When SPACs knock | Journal of Indian Enterprise Law

Ashok Lalwani and Mark Bell examine the opportunities and risks associated with Indian companies embarking on the SPAC path

W.ith the accelerated rise of Special Purpose Acquisition Companies (SPACs) in the USA and Europe in 2020 and 2021, business combinations with SPACs, so-called de-SPAC transactions, have quickly become a popular alternative to a traditional IPO for private companies, to go public.

Ashok Lalwani
Head, International Capital Markets AP and Global India Practice
Baker McKenzie in Singapore
Tel: + 65 6434 2684
Email: [email protected]

While Indian regulations prohibit SPACs from listing on a domestic stock exchange, the International Financial Services Centers Authority, the regulator of Gujarat International Finance Tec-City, published a consultation paper on a SPAC regulatory framework in March 2021 that could pave the way for future listings .

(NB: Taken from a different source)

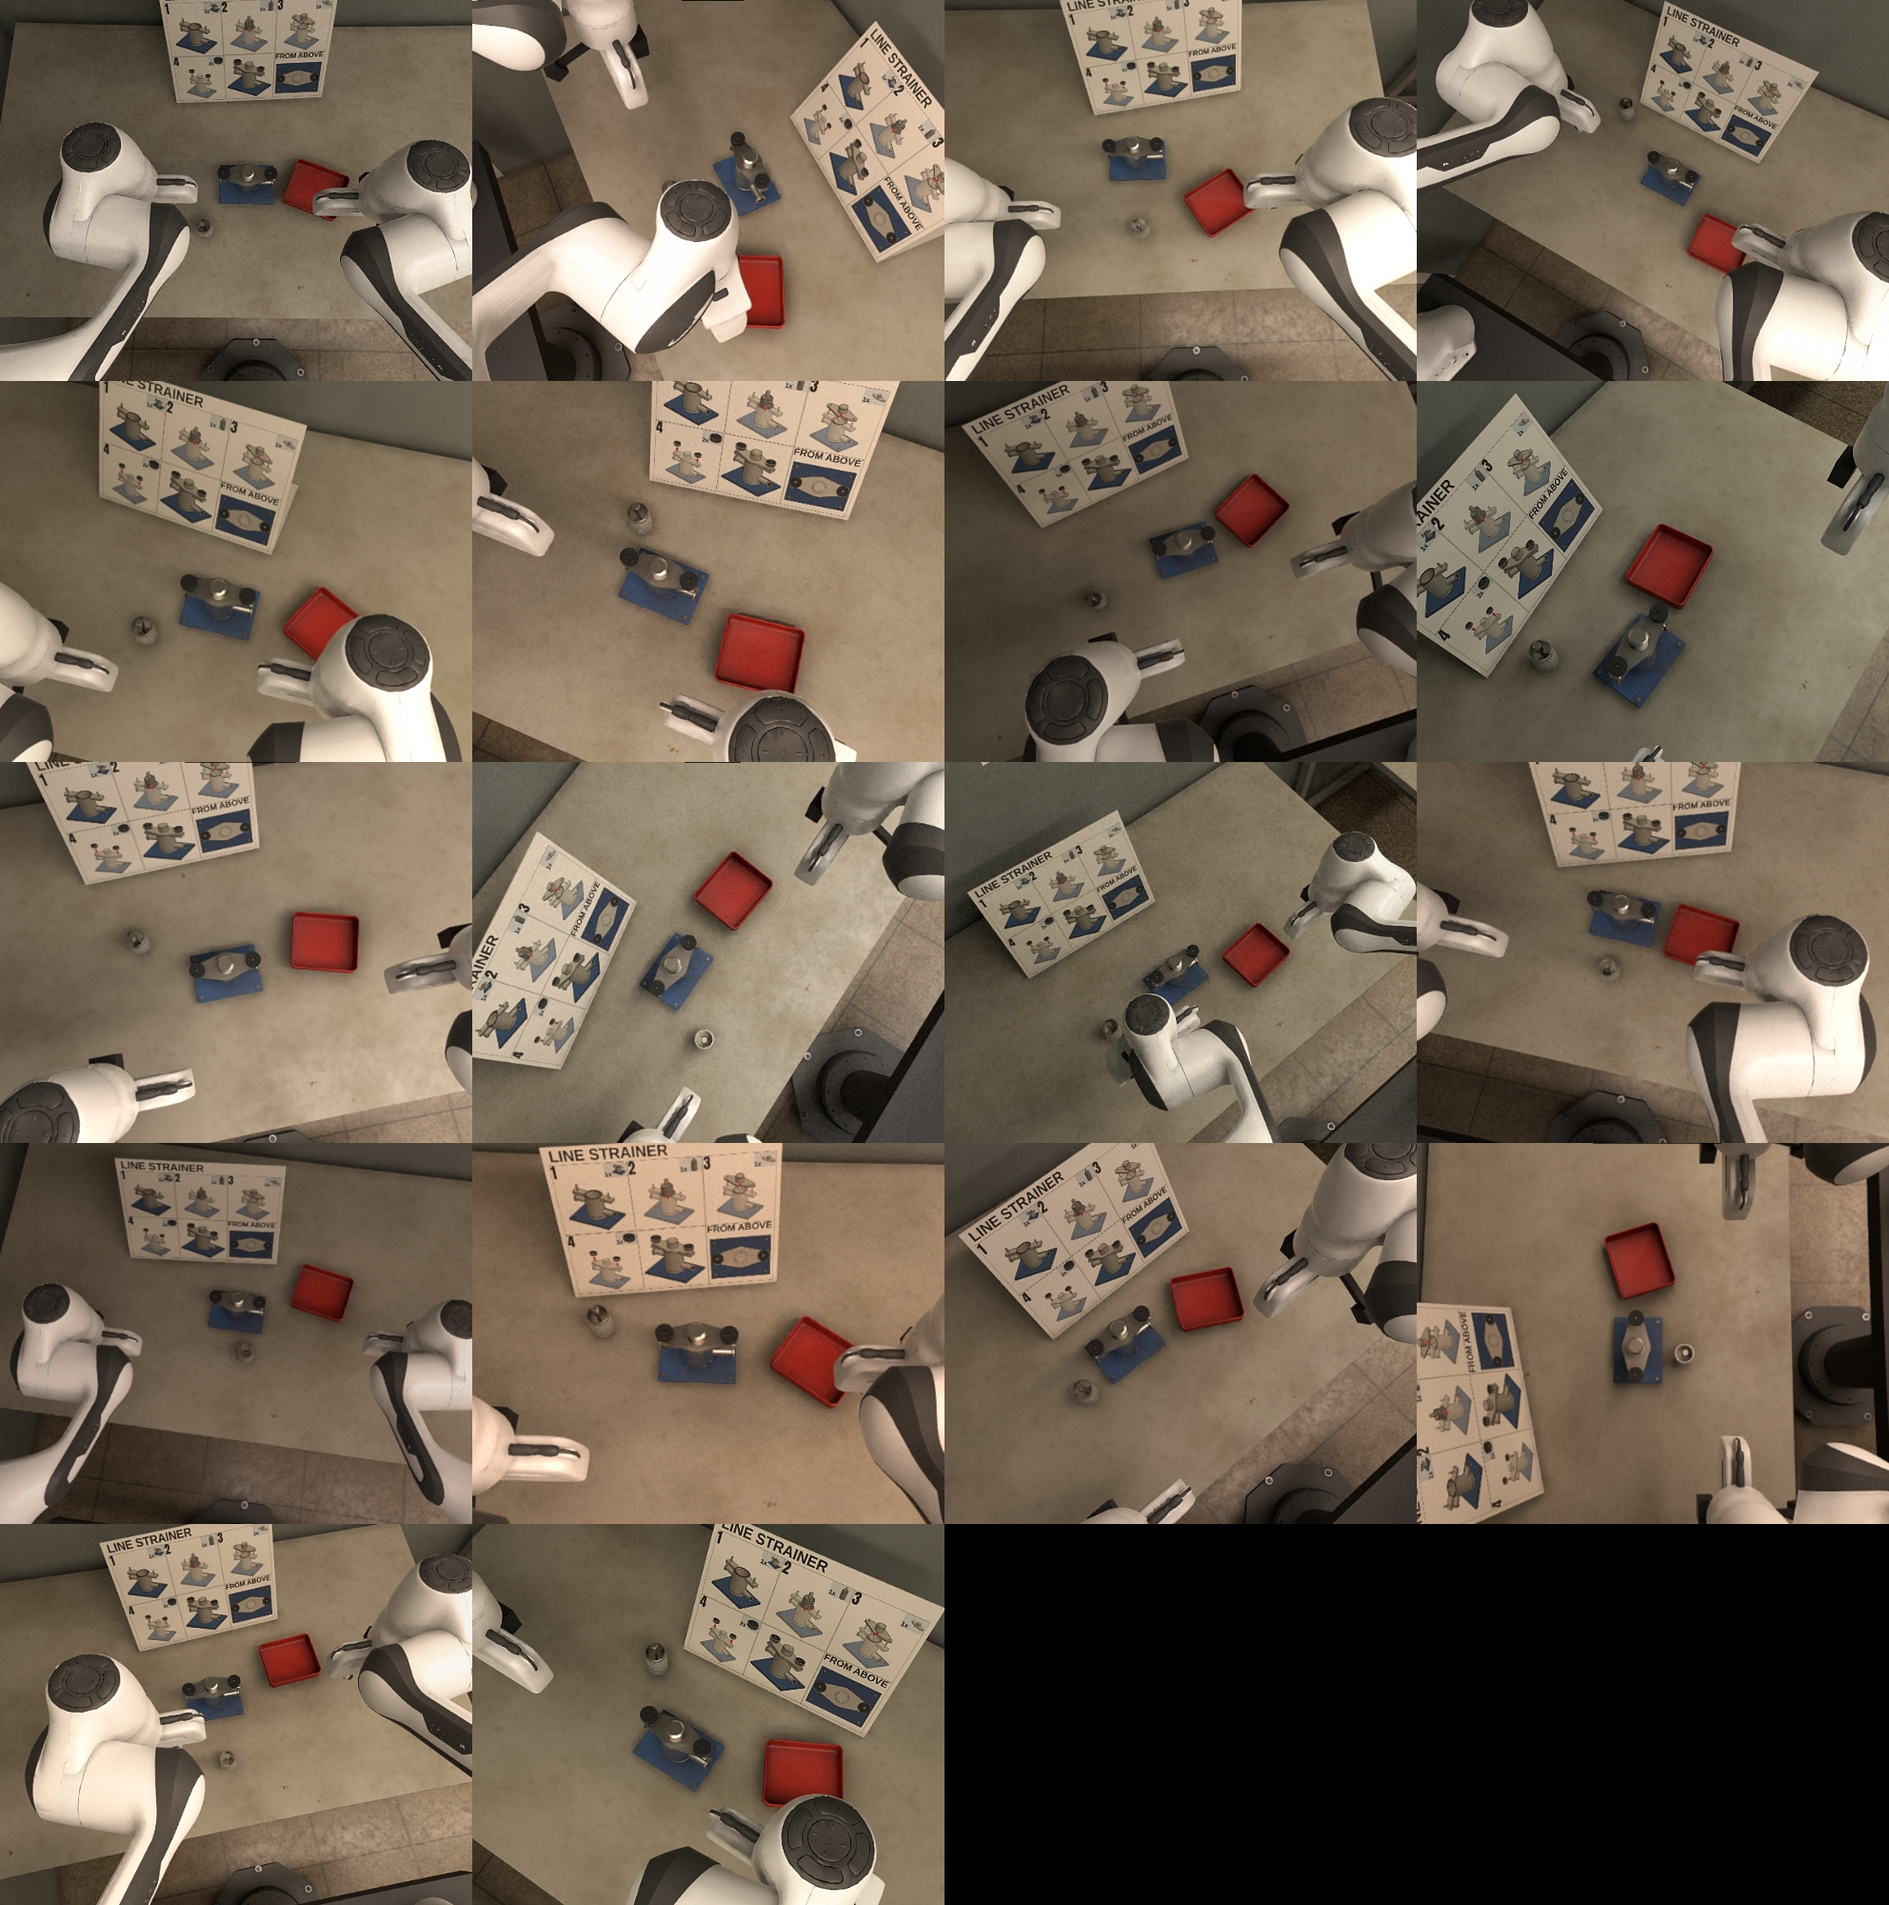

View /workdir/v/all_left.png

An Indian company can currently list domestically and then access US markets through the issuance of American depository receipts. In March 2020, the Indian government announced that it would allow Indian companies to list directly on several foreign exchanges, including the US, although the final framework for doing so has not yet been finalized. Once this route becomes available, Indian companies will have a choice between listing directly on the stock exchange or through a SPAC.

India’s de-SPAC challenges

India has a large number of startups and “unicorns” that could offer a rich market for SPAC acquisitions. Attractive valuations by Indian companies and an oversupply of SPAC vehicles could create the conditions for a wave of De-SPACs. However, caution should be exercised as a De-SPAC in which an Indian company is involved will have to deal with complex tax and regulatory challenges.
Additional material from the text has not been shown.